Readers add new knowledge about the setting to the knowledge they already had.

Lesson Plan

Lesson 7:


  • Connect prior knowledge with information in texts and compare prior knowledge with newly acquired knowledge. 

Big Idea: Authors write historical fiction to show the reader what it was like to live in a certain time period.  Readers can use historical fiction to learn about new settings. 


Teaching Point: Readers add new knowledge about the setting to the knowledge they already had. 

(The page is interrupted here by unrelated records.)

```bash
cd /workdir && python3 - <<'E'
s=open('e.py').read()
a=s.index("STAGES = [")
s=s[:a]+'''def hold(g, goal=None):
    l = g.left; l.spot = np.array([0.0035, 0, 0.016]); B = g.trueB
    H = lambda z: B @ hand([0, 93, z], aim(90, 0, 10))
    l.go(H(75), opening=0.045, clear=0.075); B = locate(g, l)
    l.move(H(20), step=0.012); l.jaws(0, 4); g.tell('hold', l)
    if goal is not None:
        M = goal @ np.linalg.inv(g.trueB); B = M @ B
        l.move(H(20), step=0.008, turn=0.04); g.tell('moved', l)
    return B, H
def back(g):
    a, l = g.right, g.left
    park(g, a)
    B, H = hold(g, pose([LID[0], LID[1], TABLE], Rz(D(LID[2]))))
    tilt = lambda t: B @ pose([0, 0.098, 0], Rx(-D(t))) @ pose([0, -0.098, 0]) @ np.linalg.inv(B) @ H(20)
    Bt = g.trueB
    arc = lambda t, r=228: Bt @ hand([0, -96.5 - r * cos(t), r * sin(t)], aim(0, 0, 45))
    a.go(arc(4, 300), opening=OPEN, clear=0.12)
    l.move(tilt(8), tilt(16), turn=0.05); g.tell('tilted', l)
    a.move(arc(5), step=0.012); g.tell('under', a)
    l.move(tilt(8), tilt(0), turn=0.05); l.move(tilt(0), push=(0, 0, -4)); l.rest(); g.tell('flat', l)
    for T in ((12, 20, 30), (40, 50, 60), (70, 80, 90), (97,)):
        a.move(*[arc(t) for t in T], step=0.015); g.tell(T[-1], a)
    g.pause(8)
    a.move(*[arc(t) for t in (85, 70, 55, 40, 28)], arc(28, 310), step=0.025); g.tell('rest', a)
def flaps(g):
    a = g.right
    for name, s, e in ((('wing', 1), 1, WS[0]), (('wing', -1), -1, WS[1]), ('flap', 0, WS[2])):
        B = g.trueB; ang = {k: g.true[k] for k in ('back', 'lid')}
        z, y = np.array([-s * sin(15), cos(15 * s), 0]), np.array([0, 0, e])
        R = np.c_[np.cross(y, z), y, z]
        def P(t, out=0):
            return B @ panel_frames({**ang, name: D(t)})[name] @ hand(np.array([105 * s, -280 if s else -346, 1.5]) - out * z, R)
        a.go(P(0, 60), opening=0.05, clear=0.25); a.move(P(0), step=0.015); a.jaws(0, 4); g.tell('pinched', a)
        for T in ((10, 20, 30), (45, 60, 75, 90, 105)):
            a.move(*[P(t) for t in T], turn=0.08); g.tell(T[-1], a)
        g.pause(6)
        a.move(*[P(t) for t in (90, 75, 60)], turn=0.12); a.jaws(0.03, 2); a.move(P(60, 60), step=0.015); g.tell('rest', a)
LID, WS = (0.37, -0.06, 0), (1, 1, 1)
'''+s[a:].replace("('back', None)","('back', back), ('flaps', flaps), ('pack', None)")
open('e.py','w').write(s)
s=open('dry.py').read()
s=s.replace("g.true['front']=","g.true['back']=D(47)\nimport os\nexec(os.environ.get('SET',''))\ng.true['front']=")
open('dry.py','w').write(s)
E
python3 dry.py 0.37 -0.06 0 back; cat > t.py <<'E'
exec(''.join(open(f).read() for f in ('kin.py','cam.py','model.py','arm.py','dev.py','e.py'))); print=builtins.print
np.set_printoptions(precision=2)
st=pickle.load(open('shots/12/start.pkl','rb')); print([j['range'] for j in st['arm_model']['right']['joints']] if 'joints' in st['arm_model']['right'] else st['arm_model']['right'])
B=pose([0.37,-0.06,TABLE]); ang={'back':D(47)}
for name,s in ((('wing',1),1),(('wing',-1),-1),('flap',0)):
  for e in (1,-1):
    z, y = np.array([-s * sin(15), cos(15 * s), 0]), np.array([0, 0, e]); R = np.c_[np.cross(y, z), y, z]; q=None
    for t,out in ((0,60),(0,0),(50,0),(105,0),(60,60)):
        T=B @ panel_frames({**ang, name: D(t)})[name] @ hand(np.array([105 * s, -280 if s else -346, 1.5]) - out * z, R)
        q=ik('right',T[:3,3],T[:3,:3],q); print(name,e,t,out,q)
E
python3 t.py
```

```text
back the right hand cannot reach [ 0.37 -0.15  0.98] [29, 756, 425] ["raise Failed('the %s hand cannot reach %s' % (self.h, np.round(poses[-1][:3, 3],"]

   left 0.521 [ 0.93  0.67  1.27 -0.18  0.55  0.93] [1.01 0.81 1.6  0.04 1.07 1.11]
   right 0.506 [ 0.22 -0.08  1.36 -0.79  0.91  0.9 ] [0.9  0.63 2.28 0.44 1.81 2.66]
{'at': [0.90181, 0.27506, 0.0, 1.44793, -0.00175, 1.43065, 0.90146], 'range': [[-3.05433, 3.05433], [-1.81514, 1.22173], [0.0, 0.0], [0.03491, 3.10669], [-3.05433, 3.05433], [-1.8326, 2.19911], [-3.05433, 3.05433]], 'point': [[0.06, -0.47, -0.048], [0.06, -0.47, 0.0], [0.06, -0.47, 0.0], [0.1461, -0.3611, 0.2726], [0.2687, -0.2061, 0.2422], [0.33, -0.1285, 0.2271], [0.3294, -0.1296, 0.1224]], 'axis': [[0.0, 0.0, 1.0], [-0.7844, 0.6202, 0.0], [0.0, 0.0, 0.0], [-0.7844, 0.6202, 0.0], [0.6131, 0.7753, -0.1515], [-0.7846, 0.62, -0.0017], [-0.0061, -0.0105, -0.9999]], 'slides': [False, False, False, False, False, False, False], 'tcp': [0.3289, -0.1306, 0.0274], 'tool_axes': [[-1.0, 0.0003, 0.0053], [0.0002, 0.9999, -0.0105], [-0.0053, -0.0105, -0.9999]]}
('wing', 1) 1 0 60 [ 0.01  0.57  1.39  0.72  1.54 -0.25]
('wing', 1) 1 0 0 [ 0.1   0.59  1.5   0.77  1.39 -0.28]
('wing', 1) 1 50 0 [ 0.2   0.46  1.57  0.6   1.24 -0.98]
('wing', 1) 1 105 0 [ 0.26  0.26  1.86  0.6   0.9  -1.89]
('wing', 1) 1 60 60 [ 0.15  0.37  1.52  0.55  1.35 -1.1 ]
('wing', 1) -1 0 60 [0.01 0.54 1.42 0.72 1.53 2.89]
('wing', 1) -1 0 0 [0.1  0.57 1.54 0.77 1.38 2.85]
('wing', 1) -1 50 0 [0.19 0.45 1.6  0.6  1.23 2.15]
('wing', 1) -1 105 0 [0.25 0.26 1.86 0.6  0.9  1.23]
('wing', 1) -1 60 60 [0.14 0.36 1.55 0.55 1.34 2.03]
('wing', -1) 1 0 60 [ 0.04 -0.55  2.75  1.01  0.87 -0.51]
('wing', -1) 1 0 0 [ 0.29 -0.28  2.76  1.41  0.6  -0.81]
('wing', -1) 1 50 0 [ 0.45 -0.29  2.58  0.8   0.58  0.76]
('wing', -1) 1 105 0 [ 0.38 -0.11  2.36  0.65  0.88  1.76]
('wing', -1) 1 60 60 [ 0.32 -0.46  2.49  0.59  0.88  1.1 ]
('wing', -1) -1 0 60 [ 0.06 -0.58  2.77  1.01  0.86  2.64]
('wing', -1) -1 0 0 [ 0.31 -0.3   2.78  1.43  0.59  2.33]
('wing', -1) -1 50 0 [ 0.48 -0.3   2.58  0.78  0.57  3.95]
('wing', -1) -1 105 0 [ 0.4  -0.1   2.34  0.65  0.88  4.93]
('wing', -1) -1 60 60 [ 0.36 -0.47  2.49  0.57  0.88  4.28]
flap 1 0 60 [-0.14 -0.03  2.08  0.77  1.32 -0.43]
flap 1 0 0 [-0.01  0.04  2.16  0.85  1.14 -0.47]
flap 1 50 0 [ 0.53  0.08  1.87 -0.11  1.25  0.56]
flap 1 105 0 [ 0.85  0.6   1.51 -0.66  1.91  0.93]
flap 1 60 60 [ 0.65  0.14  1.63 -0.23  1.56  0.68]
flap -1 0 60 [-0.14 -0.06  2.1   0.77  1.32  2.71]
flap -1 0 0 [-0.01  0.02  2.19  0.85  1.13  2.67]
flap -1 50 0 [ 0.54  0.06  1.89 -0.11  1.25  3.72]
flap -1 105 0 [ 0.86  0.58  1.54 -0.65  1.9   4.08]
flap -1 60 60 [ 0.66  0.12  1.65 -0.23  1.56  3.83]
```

Reading binders, pencils, copies of Bud, Not Buddy , OR prompt


Reading Workshop Lesson:

  • Readers, we’ve been learning about how important the setting is in historical fiction. You can use the setting to help you understand your main character’s thoughts, words, and actions. Also, it’s just really fun and interesting to learn new things about a different time in history! We are going to spend the next two days reading carefully through Chapter 8 in Bud, Not Buddy, and noticing as many details about the setting as possible. We will add these details to our prior knowledge – what we already know about the setting.
  • [Stop at the end of page 61. What do we already know about Bugs? There was a story about him in a previous chapter.]
  • [Stop at the break on page 63.] What did we learn about how people got around in those days? How did poor people like Bud and Bugs travel in those days?
  • [Stop after the first paragraph on page 65.] What do we know about Hooperville so far? Be specific!
  • [Stop at the bottom of page 66.] Why is the man calling it “Hooverville” instead of “Hooperville”? What do we know about Hooverville now? Is it a real town? How does this connect to what we know about the Great Depression?
  •  [Stop at the bottom of page 74; take general comments and predictions.]
  •  [Stop at the part of page 77 where it says, “We ain’t in need of a handout.”] Why did the family say that? What do we know about the setting that helps us understand why the family said that?
  • [Stop at the break on page 80.] Did we learn any new details about the setting?
  • [Stop at the bottom of 83.] Is this like the train stations we see today? Why is there so much chaos? How does this connect to the setting?
  • [Stop after the second full paragraph on page 86.] Why are the police setting fire to the Hooverville?
  • [Stop at the end of the chapter and take general comments.]
  • Scholars, like we’ve been doing in previous days, we are going to practice quoting direct evidence from the text to support our answer to an open response question. We’ve been making our ORs shorter so that we have plenty of time to practice punctuating our evidence correctly and elaborating on it thoughtfully. Here is today’s question [post and read aloud]: Why are the rocks in the tobacco pouch important to Bud?
    • Find the specific part of the text where Bud describes the rocks in the tobacco pouch (bottom of page 78/top of page 79)
    • Write a topic sentence: The rocks in the tobacco pouch are important to Bud.
    • Pick the most important detail and punctuate it using commas and quotation marks
    • Discuss and write an elaboration sentence that explains why this detail about the rocks is important to Bud (because it reminds him of his mother or teaches him something about his mother’s life.)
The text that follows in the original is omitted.